Thursday / August 18

Thursday / August 18

FOMC minutes

US Federal Reserve officials saw "little evidence" late last month that U.S. inflation pressures were easing according to the minutes of their July 26-27 policy meeting.

While not explicitly hinting at a particular pace of coming rate increases, beginning with the Sept. 20-21 meeting, the minutes showed U.S. central bank policymakers committed to raising rates as high as necessary to tame inflation.

Minutes released on Wednesday also showed that members began to acknowledge more explicitly the risk they might go too far and curb economic activity too much.

“Participants judged that, as the stance of monetary policy tightened further, it likely would become appropriate at some point to slow the pace of policy rate increases while assessing the effects of cumulative policy adjustments on economic activity and inflation,” the minutes said.

They added, “participants judged that a significant risk facing the Committee was that elevated inflation could become entrenched if the public began to question the Committee’s resolve to adjust the stance of policy sufficiently. If this risk materialized, it would complicate the task of returning inflation to 2 percent and could raise substantially the economic costs of doing so.”

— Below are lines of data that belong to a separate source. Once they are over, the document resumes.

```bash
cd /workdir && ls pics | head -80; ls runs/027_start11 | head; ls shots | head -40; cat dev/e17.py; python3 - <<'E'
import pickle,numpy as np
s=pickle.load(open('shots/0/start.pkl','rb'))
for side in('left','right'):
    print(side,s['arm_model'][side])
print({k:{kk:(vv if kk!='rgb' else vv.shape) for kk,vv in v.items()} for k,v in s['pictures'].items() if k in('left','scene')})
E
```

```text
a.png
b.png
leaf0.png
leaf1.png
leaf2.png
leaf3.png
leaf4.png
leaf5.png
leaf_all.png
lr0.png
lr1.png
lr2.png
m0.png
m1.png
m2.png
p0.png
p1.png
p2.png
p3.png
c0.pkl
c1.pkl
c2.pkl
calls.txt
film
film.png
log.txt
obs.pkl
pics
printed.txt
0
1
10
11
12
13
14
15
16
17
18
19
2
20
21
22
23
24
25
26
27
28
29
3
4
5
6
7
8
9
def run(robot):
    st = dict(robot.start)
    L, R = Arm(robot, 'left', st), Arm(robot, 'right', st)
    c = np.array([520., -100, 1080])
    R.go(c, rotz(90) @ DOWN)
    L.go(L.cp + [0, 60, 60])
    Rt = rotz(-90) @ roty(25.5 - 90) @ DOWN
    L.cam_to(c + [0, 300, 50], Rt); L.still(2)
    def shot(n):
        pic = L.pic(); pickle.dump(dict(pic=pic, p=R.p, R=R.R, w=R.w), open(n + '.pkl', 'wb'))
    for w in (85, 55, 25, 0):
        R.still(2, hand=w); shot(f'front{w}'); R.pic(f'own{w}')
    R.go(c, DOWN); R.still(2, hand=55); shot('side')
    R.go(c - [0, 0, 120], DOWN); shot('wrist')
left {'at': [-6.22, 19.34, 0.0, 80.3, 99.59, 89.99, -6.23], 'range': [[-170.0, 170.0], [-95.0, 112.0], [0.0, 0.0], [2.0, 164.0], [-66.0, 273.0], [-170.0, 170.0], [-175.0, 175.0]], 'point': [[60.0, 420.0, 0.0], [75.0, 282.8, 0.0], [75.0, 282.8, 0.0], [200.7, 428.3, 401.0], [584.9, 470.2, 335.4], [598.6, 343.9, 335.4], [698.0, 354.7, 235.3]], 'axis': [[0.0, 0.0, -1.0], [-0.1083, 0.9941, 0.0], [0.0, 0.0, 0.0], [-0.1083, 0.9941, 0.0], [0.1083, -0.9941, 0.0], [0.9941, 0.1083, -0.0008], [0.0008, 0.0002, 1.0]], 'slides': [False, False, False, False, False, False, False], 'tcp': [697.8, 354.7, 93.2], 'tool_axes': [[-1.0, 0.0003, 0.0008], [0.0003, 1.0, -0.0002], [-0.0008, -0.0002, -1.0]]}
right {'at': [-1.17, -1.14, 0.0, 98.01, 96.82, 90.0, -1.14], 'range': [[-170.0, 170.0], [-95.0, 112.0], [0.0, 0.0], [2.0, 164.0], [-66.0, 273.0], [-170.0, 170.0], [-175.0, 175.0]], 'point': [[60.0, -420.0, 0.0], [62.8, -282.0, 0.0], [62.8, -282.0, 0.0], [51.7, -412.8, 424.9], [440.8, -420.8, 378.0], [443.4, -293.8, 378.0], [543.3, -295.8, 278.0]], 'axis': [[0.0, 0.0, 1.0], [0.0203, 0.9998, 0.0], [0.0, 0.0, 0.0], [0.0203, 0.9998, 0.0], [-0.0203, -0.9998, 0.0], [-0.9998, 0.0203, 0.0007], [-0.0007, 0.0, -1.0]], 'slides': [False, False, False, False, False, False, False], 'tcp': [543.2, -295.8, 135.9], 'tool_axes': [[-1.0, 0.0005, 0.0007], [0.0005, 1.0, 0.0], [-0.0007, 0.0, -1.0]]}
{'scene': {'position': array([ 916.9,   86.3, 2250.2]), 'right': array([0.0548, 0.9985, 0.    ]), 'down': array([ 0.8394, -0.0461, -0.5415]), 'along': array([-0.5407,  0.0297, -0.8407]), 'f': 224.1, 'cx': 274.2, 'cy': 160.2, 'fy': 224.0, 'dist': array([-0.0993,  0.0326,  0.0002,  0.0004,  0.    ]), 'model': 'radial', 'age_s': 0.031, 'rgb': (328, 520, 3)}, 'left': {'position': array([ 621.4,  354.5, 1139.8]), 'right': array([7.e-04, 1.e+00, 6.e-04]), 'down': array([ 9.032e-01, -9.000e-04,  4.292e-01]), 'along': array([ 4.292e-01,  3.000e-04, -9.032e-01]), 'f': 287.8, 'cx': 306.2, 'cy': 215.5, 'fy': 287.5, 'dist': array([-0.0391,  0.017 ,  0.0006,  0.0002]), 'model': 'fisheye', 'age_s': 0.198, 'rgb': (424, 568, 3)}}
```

"Participants agreed that there was little evidence to date that inflation pressures were subsiding. Participants emphasized that a slowing in aggregate demand would play an important role in reducing inflation pressures," the minutes said.

US data

U.S. retail sales were unexpectedly unchanged in July as falling gasoline prices weighed on receipts at service stations.

Last month's flat reading in retail sales followed a downwardly revised 0.8% increase in June. Retail sales in June were previously reported to have advanced 1.0%. Economists polled by Reuters had forecast that sales would gain 0.1%, with estimates ranging from as low as a 0.3% decline to as high as a 0.9% increase. Sales rose 10.3% on a year-on-year basis in July.

The national average gasoline price dropped to about $4.27 per gallon in the last week of July after hitting an all-time high just above $5.00 in mid-June, according to data from motorist advocacy group AAA. Prices at the pump were averaging $3.943 per gallon on Wednesday.

Sales at service stations tumbled 1.8% last month, while receipts at auto dealerships declined 1.6%. Excluding gasoline and motor vehicles, retail sales rose 0.7%.

Russia-China alignment

China is sending troops to Russia as part of strategic military exercises for the first time since 2018.

The Vostok (East) exercises will take place from August 30 to September 5 in the eastern portion of Russia as the war in Ukraine goes on and Beijing rattes up threats to Taiwan.

The Chinese military first attended Vostok drills in 2018, where an estimated 300,000 troops participated in the district that includes a portion of Siberia and has headquarters in Khabarovsk close to the Chinese border.

China Defense Ministry officials in a statement said the exercises "are in no way related to the current international and regional situation," Russian news agency TASS reported.


Wall Street

US stocks fell on Wednesday.

The Dow Jones Industrial Average shed 171.69 points, or 0.5%, to close at 33,980.32. The S&P 500 slid 0.72% to close at 4,274.04, while the Nasdaq Composite tumbled 1.25% to 12,938.12.

The 30-stock index snapped its 5-day win streak. The S&P 500 and Nasdaq have slipped 0.14% and 0.84%, respectively, since the start of the week.

Bond yields also rose, with the 10-year Treasury note up about 7 basis points at 2.9% as recessionary fears and uncertainty regarding the Fed’s rate-hiking path persisted.

Norwegian loss

Norway’s sovereign wealth fund, the largest in the world, had a loss of 1.68 trillion Norwegian kroner ($174 billion) in the first half of 2022, as stock markets more broadly saw a tumultuous six months.

The $1.3 trillion fund returned a negative 14.4% during the period, as stocks and bonds reacted violently to global recession fears and skyrocketing inflation. But the fund’s return was 1.14 percentage points better than the return of the benchmark index, Norges Bank, the country’s central bank, said Wednesday, equivalent to 156 billion kroner.

The fund’s return on equity investments slipped 17%, while fixed income investments and unlisted renewable energy infrastructure were down 9.3% and 13.3%, respectively.

Norway’s vast North Sea oil and gas reserves are the bedrock of the fund’s wealth. Energy was the only sector to not see negative returns after the fund made huge investments in wind power in recent years.